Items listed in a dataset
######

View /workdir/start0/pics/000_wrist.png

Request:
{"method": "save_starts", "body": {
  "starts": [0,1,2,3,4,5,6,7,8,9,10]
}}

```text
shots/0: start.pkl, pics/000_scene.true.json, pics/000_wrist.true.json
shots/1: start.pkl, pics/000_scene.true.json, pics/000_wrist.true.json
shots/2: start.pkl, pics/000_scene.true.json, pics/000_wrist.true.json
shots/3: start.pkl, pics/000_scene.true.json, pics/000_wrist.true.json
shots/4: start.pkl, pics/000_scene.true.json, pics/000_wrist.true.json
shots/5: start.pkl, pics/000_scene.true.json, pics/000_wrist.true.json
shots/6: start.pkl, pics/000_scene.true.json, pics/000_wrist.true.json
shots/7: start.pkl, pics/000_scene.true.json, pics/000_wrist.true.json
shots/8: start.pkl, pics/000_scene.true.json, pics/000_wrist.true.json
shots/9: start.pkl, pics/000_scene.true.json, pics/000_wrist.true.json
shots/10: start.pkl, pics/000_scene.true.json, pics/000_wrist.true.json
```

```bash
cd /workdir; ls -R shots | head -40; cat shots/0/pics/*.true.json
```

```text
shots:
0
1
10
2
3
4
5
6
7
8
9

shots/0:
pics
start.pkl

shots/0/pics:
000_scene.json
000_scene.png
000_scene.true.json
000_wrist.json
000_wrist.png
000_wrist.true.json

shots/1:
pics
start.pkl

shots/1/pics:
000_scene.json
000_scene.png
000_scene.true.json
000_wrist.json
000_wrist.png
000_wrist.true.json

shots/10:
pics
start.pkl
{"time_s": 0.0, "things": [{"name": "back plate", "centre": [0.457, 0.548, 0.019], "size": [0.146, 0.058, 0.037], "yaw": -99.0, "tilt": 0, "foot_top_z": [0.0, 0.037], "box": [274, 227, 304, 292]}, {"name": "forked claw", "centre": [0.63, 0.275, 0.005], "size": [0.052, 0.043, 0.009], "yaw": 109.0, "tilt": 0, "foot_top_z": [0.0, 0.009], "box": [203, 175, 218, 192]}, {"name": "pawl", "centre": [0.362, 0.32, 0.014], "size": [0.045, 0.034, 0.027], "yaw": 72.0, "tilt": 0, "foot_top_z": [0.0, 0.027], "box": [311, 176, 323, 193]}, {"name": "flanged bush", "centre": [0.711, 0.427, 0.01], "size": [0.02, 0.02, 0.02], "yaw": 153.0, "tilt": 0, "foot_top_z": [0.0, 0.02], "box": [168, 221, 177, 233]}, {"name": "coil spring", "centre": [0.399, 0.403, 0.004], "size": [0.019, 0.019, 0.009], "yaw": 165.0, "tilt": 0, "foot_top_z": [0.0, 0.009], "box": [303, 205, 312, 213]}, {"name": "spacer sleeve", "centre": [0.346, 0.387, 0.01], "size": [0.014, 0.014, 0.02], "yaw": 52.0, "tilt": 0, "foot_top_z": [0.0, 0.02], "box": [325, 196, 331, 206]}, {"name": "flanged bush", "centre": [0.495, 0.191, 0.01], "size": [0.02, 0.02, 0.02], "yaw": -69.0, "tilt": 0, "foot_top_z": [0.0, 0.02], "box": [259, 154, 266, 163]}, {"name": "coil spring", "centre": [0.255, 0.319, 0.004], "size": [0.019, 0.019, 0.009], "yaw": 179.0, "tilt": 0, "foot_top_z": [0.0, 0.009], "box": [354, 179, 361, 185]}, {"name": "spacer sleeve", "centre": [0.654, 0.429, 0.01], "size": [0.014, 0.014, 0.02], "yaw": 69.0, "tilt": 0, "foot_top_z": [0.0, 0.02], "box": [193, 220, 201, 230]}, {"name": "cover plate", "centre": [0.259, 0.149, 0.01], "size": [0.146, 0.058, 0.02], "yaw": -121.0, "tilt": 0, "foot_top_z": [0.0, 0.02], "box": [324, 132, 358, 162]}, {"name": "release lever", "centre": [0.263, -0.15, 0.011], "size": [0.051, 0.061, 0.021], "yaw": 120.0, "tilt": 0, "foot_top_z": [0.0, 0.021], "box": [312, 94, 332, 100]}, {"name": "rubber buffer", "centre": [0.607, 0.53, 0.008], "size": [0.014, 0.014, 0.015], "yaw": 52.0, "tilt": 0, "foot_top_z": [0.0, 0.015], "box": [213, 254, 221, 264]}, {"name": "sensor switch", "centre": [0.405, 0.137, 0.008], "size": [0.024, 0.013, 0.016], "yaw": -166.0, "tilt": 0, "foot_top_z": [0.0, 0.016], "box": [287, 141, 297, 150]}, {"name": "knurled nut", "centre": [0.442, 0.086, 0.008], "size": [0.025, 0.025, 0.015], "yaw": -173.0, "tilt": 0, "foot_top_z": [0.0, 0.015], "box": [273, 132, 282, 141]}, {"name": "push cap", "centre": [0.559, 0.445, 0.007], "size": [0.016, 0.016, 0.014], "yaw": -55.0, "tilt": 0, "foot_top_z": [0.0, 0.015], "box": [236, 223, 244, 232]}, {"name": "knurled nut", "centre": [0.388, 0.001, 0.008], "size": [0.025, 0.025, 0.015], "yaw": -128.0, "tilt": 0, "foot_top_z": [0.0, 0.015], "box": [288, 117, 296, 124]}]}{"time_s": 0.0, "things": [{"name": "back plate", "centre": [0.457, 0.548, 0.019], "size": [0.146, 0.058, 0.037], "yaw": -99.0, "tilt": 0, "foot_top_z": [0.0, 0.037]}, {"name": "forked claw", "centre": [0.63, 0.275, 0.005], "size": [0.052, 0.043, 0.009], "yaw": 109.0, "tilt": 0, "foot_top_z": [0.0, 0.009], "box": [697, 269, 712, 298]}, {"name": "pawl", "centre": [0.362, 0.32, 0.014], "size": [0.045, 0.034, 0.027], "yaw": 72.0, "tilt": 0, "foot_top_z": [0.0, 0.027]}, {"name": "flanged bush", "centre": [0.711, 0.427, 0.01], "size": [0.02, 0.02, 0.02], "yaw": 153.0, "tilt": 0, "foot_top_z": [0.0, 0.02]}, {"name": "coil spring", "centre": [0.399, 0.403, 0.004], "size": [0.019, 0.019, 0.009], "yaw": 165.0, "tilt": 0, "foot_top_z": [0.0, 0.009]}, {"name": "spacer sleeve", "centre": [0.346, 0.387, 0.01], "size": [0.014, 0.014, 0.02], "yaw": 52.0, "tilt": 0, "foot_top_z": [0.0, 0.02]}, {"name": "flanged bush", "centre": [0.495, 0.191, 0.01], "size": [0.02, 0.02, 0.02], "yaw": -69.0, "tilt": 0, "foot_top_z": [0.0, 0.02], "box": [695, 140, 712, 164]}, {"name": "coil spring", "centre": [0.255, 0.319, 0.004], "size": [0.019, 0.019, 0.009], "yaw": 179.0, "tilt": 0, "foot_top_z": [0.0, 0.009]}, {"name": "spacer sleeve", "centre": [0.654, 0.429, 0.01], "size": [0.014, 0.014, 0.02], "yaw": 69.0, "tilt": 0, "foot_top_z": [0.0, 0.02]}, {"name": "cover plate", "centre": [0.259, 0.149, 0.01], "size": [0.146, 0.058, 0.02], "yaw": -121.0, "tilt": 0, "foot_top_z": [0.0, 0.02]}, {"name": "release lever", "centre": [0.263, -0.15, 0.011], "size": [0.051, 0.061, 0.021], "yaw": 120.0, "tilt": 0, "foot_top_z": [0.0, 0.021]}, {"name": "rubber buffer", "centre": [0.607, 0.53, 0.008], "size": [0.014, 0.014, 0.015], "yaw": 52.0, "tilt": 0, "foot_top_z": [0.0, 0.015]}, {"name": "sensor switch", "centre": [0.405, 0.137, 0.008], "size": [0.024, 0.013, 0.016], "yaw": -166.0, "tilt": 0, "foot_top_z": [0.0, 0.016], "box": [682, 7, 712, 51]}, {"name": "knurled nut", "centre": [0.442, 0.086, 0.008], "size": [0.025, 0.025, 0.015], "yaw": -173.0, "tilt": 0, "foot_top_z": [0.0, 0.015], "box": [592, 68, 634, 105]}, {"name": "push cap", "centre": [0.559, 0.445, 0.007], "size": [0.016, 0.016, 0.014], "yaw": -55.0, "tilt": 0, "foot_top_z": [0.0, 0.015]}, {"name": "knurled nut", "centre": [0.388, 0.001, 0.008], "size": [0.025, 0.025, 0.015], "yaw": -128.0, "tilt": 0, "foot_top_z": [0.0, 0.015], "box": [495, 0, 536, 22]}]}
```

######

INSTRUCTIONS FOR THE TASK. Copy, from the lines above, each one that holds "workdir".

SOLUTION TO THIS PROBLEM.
View /workdir/start0/pics/000_wrist.png
cd /workdir; ls -R shots | head -40; cat shots/0/pics/*.true.json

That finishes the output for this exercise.